Stage IB NSCLC is the most common pathologic stage accounting for 29% of resected pathologic stages IA to IIIA [1]. The incidence of new cases of lung cancer in the United States in 2004 is 174,000, of which approximately 139,000 are NSCLC [6]. Accepting that 25% to 30% of these patients would be offered surgery based on a clinical stage of I, II, and selected IIIA disease [7], this translates into an estimate of 12,000 patients with pathologic stage IB disease annually in the United States. Thus the number of patients with pathologic stage IB NSCLC is significant being only slightly less than all new cases annually of esophageal cancer [6].

Despite advances in the imaging of lung cancer, as well as a better understanding of its tumor biology, there have been no significant changes to the staging system to reflect this progress. Although there remains significant hope for using immunohistochemical protein analysis or other molecular biology or gene-array analyses of tumors to prognosticate and guide therapy, published results for the majority of such biomarkers are frequently conflicting, and their use in clinical practice has been limited to a discouragingly few clinical trials. In contrast, basic histopathologic tumor variables are uniformly utilized and reported [8], although their ability to guide adjuvant therapy has never been rigorously evaluated. We believe that this is the first study that has evaluated all of these variables with respect to pathologic stage IB NSCLC only.

As shown in our data, the classification of a T2 lesion is largely based on either size or visceral pleural invasion criteria, with no patient being classified solely on the presence of atelectasis or lobar obstruction or the 2 cm carinal proximity rule. This suggests that the latter stated two T2 criteria could be omitted in future iterations of the staging system.

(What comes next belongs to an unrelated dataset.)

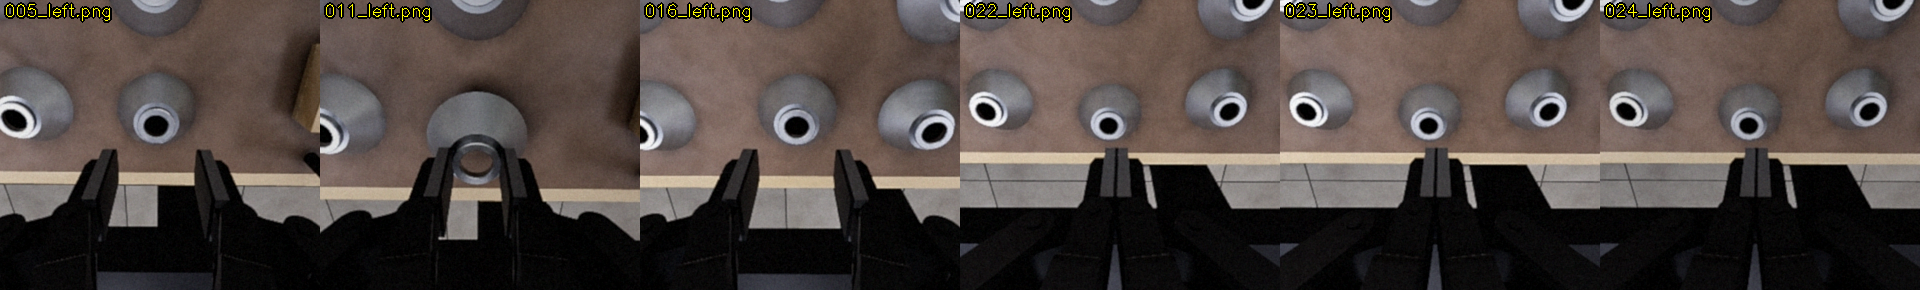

Given the 57% 5-year survival for pathologic staged T2N0M0 NSCLC [1], it is highly likely that there are unrecognized tumor biologic variables in the current staging classification that account for worse prognosis than would be expected for node-negative NSCLC. In an analysis of isolated stage IB patients, Padilla and colleagues [9] found that tumor size was the only predictive variable for a worse prognosis. The importance of tumor size in T2 lesions has also been emphasized by Carbone and colleagues [10] who have a shown 5-year survivals of 62% and 51% for T2NO lesions greater than 3.0 cm and less than or equal to 5.0 cm, and greater than 5.0 cm, respectively. Similarly several authors have identified visceral pleural invasion to be an independent negative prognosticator in stage IB patients as well as other stages [11–13].

Our study confirmed that both increasing tumor size (as a continuous variable) and histologic tumor grade were significant predictors of a decreased overall survival (Table 4). Moreover, tumor size and tumor angioinvasion were both predictors of a worse OS and DFS on multivariate analysis. These results suggest that the histopathologic analysis of tumor size, histologic grade, and angioinvasion may permit the identification of a suset of T2N0 patients that have a high likelihood of having recurrent disease develop.

An examination of these variables and their association with either locoregional or distant recurrence reveals that more than 50% of patients with distant recurrence had high-grade tumor histology and larger tumors (≥ 5.0 cm) (Table 5). In addition, the presence of visceral pleural invasion or tumor angioinvasion was also found in 36% and 27%, respectively, of patients with distant recurrence. Evidence of the impact of these variables on overall survival is demonstrated in Figure 1] in which those patients with smaller tumors sizes (< 5.0 cm), no angioinvasion, and a low-grade histology had a significantly superior 4-year survival of 89% compared with a 56% survival for patients with one or more of these variables. Similar significant results were seen with disease-free survivals (data not shown).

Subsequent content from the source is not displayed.